Major statistical packages have highly optimized BRR implementations:

  • R: survey package (Thomas Lumley) – industry standard
  • SAS: PROC SURVEYMEANS with VARMETHOD=BRR
  • Stata: svy commands with vce(brr)
  • Python: samplics package

These implementations pre-generate Hadamard matrices up to common sizes (typically $n \leq 4096$), store them compressed, and use vectorized operations for weight computation. The result: variance estimation that feels instantaneous even for large surveys.

The Elegance Payoff

This is where mathematical elegance delivers practical dividends:

  1. Simple structure (recursive doubling) → fast generation
  2. Orthogonality → small number of replicates needed
  3. Independence → perfect parallelization
  4. $\pm 1$ entries → minimal storage, fast arithmetic
  5. Block structure → cache-friendly access patterns

Every theoretical property we admired has a computational benefit. The mathematics isn’t just “correct” – it’s efficient.

Scalability

How does BRR scale as surveys grow larger?

For $H$ strata:

  • Storage: $O(H \log H)$ (since $R = O(H)$ but typically $R = 2^{\lceil \log_2 H \rceil} < 2H$)
  • Generation time: $O(H \log H)$
  • Replicate weight computation: $O(NH)$ where $N$ is sample size
  • Variance computation: $O(NR) = O(NH)$

This is nearly optimal – we can’t do better than $O(N)$ since we must process every observation at least once.

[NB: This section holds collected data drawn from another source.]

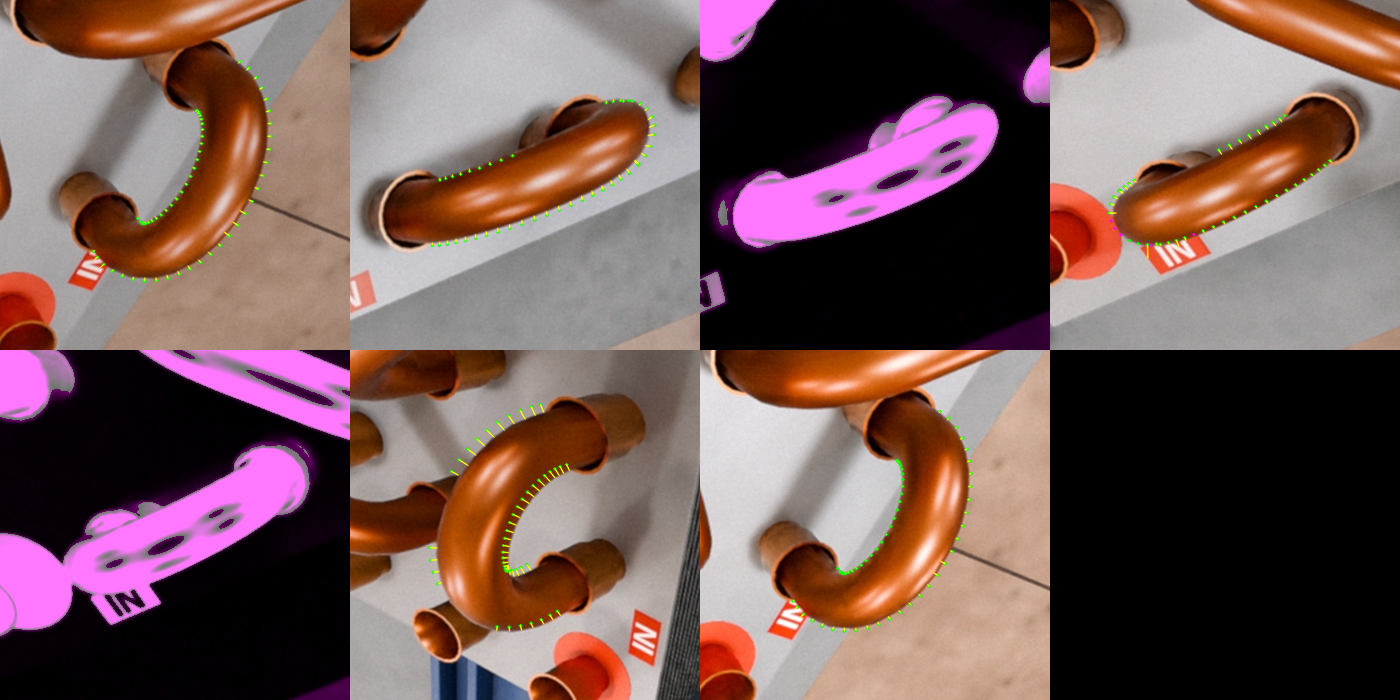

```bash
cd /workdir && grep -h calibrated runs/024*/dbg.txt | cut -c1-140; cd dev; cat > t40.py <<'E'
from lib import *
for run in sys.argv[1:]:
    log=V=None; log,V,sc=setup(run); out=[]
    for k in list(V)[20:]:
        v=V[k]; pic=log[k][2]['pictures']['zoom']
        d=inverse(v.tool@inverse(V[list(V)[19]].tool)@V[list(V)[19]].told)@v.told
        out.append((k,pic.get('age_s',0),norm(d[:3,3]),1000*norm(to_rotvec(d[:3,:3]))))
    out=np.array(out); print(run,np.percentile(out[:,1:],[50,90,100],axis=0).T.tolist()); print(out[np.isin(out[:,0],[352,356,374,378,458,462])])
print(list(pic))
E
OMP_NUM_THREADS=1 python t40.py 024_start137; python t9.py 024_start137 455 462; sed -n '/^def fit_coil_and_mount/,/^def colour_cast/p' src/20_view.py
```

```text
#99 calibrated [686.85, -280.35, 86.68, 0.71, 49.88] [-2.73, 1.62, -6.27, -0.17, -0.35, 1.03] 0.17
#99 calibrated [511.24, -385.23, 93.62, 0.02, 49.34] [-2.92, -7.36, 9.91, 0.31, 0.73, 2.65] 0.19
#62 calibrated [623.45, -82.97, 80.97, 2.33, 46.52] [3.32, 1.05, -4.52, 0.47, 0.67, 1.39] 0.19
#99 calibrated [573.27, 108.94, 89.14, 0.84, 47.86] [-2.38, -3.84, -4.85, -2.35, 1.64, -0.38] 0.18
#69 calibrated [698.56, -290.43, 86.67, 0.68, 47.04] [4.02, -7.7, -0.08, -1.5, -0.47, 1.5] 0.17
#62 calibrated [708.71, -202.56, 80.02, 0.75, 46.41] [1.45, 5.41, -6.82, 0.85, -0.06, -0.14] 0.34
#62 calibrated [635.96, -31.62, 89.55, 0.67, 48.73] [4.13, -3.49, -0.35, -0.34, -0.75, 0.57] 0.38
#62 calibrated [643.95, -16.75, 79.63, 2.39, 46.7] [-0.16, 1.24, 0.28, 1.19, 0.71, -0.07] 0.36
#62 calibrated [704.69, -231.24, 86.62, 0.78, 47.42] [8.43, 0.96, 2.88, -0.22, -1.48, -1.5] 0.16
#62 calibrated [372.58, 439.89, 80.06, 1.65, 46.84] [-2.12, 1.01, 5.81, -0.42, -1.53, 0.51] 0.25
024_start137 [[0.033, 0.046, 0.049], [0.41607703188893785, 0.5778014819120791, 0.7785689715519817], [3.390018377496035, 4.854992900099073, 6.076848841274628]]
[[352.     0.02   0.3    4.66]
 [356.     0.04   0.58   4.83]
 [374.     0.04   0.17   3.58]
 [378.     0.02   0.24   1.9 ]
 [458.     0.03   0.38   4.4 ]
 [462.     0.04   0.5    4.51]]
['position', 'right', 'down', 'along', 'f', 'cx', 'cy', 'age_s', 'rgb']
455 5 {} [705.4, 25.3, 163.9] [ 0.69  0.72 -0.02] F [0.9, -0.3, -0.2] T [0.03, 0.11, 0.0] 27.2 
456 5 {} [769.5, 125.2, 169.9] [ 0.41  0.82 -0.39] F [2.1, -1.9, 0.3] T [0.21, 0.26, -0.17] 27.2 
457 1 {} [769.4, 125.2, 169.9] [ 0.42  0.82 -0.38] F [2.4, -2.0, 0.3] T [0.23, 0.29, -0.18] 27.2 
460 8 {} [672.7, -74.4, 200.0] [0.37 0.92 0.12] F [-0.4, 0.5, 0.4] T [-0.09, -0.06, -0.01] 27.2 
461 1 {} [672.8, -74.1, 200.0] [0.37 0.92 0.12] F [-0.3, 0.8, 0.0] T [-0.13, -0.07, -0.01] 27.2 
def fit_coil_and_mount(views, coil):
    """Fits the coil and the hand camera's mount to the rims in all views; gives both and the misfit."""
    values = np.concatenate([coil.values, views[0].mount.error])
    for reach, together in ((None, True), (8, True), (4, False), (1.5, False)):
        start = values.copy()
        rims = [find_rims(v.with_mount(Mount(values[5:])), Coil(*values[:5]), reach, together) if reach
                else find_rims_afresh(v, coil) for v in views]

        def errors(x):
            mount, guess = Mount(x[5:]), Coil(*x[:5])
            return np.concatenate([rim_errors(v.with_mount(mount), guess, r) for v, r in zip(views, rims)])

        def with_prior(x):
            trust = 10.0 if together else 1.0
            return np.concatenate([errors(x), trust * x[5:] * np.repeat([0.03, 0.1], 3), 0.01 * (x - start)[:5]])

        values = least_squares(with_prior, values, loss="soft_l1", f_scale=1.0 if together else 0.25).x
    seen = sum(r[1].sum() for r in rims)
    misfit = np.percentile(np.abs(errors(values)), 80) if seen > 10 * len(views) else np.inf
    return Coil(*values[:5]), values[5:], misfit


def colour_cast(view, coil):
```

Even for hypothetical massive surveys with $H = 10{,}000$ strata:

  • $R = 16{,}384$ replicates
  • Matrix storage: $\sim$20 MB
  • Generation: milliseconds
  • Practical? Absolutely.

The scalability isn’t just good – it’s effectively unlimited for any realistic survey design.

The Full Circle

We started with Hadamard studying determinants in 1893. We’ve arrived at health researchers in 2025 computing confidence intervals for obesity prevalence in milliseconds.

The path from abstract mathematics to practical impact is rarely this direct. But when mathematical structure aligns perfectly with a practical problem, the solution is both beautiful and effortless.

Hadamard matrices don’t just solve the BRR problem – they solve it with such elegance that the computation becomes invisible. That’s the hallmark of truly great mathematics applied well.


Closing Thoughts

The story of Hadamard matrices and BRR is a reminder that the boundaries between “pure” and “applied” mathematics are more permeable than they first appear. Hadamard sought to understand determinants. McCarthy sought to estimate variances. The connection between these goals wasn’t obvious, but it was profound.

When you next see “replicate weights” in a survey dataset, remember the 132-year journey from French academia to American statistical agencies to your analysis. Remember the orthogonality that makes it work, the recursion that makes it fast, and the history that makes it remarkable.

And perhaps most importantly: remember that today’s abstract mathematics – whatever seems purely theoretical, whatever lacks obvious application – may be tomorrow’s indispensable tool. The mathematics is patient. It waits to be discovered, not invented.